A Russian court on Tuesday upheld the American basketball star Brittney Griner’s sentence on drug smuggling charges, clearing the way for her to serve nine years in a penal colony, unless the U.S. government can negotiate a deal for her release.

Ms. Griner’s lawyers said before the hearing on Tuesday that she did “not expect any miracles to happen,” but that she was hopeful that the three-judge panel of the appeals court in Krasnogorsk, near Moscow, would reduce her sentence.

While the court’s decision means Ms. Griner will begin serving her sentence soon, it was not immediately clear if her legal options were exhausted. There are two higher courts above the appellate division, culminating in the Supreme Court, but Ms. Griner’s lawyers have yet to confirm whether they will take the case any further.

Higher courts in Russia also are not known for overturning verdicts, especially in a case involving foreign policy and the interests of the Kremlin.

The basketball star, 31, did not appear in court on Tuesday and participated in the proceedings via a video link from the detention center where she has been held since her arrest in February.

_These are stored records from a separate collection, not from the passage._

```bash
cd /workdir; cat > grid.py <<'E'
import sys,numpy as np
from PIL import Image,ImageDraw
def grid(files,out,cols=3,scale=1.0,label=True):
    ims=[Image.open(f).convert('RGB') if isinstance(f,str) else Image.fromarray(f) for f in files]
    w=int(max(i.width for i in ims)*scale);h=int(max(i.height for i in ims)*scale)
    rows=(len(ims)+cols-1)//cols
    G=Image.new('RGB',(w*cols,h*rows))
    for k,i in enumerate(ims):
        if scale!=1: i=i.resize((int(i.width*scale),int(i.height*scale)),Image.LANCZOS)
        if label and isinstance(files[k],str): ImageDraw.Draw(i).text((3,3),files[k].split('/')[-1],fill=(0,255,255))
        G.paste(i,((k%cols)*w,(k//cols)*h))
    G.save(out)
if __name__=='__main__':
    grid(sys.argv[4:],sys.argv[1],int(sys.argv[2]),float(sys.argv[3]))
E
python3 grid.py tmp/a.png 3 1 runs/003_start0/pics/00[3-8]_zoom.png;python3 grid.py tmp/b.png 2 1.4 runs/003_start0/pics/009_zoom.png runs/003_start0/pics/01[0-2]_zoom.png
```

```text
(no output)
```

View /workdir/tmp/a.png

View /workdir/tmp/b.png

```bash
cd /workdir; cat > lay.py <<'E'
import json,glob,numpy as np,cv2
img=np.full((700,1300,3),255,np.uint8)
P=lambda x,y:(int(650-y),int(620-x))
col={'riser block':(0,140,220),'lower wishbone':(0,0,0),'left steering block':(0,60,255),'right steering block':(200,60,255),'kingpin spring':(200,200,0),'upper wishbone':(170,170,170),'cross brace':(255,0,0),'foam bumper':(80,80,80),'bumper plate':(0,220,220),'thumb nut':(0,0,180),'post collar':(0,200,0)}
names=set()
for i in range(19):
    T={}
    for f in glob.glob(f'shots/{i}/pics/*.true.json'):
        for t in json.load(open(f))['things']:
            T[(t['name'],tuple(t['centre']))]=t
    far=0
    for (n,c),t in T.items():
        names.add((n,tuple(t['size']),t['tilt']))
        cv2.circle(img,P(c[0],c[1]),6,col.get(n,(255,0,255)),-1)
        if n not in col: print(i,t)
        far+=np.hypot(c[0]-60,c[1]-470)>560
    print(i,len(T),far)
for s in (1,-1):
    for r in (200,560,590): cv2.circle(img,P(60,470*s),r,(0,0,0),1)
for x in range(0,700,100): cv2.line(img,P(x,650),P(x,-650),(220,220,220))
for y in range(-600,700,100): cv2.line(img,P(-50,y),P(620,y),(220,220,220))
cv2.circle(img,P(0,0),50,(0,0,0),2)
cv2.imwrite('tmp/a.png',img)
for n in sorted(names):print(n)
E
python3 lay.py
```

“Brittney is a very strong person and has a champion’s character,” the lawyers said in their statement on Monday. “She of course has her highs and lows as she is severely stressed being separated from her loved ones for over eight months.”

Since she was arrested at a Moscow airport days before Russia invaded Ukraine, Ms. Griner’s fate has become entangled in the increasingly acrimonious relations between Moscow and Washington. As the Biden administration enforces harsh sanctions against President Vladimir V. Putin’s government as punishment for the invasion, American officials have accused Russia of using Ms. Griner and other U.S. citizens in Russian custody as bargaining chips.

In July, the Biden administration offered a prisoner swap involving Ms. Griner, but Russian officials have said it was premature to discuss a deal while her case was underway. One person briefed on the talks said at the time that the United States had proposed exchanging Ms. Griner — along with Paul Whelan, a former Marine held since December 2018 — for Viktor Bout, a Russian arms dealer serving a 25-year federal prison sentence for charges including conspiring to kill Americans.

Evgenia Novozhenina/Reuters

President Biden and Mr. Putin are both expected to attend a summit of Group of 20 leaders next month in Indonesia, and Mr. Biden has said he would only speak with the Russian leader there if it was to discuss Ms. Griner’s case.

Bill Richardson, the former New Mexico governor and ambassador to the United Nations who has been unofficially negotiating with Russian officials as a private citizen, said in October that he was “cautiously optimistic” that Ms. Griner and Mr. Whelan could be exchanged before the end of the year.

But Russia is a stickler for bureaucratic proceedings, so it is unlikely that negotiating any exchange can begin in earnest until the judicial process has run its course.

Ms. Griner, an all-star center with the WNBA’s Phoenix Mercury and a two-time Olympic gold medalist, was arrested on Feb. 17 in Moscow’s Sheremetyevo Airport, where she had arrived from the United States. She was en route to Yekaterinburg, a Russian city near the Ural Mountains, where she played for a women’s basketball team. Customs officials in Moscow said they had found two vape cartridges containing hashish oil in her luggage and detained her.

Ms. Griner admitted her guilt in court but insisted that she had no intention to break the law, saying that the small amount of hashish oil appeared in her luggage because of negligence. She told the court that she had made “an honest mistake.”

Since she was sentenced in August, her lawyers have argued that the nine-year prison term — near the 10-year maximum for such a conviction — was too harsh for a first-time offense and was politically motivated.

In an interview with “CBS Mornings” this month, Ms. Griner’s wife, Cherelle Griner, said that she had been able to speak to her only twice since she was detained and was increasingly worried about her. The most recent conversation, she said, was so troubling that she cried for two or three days afterward.

“It was the most disturbing phone call I’d ever experienced,” she told the interviewer, Gayle King, adding that her wife worried about being abandoned in Russia.

Ms. Griner’s lawyers said that she was allowed to walk outside once a day in a small courtyard at her detention center. She spends the rest of her time in a small cell with two cellmates, sitting and sleeping on a specially elongated bed to accommodate her 6-foot-9 frame.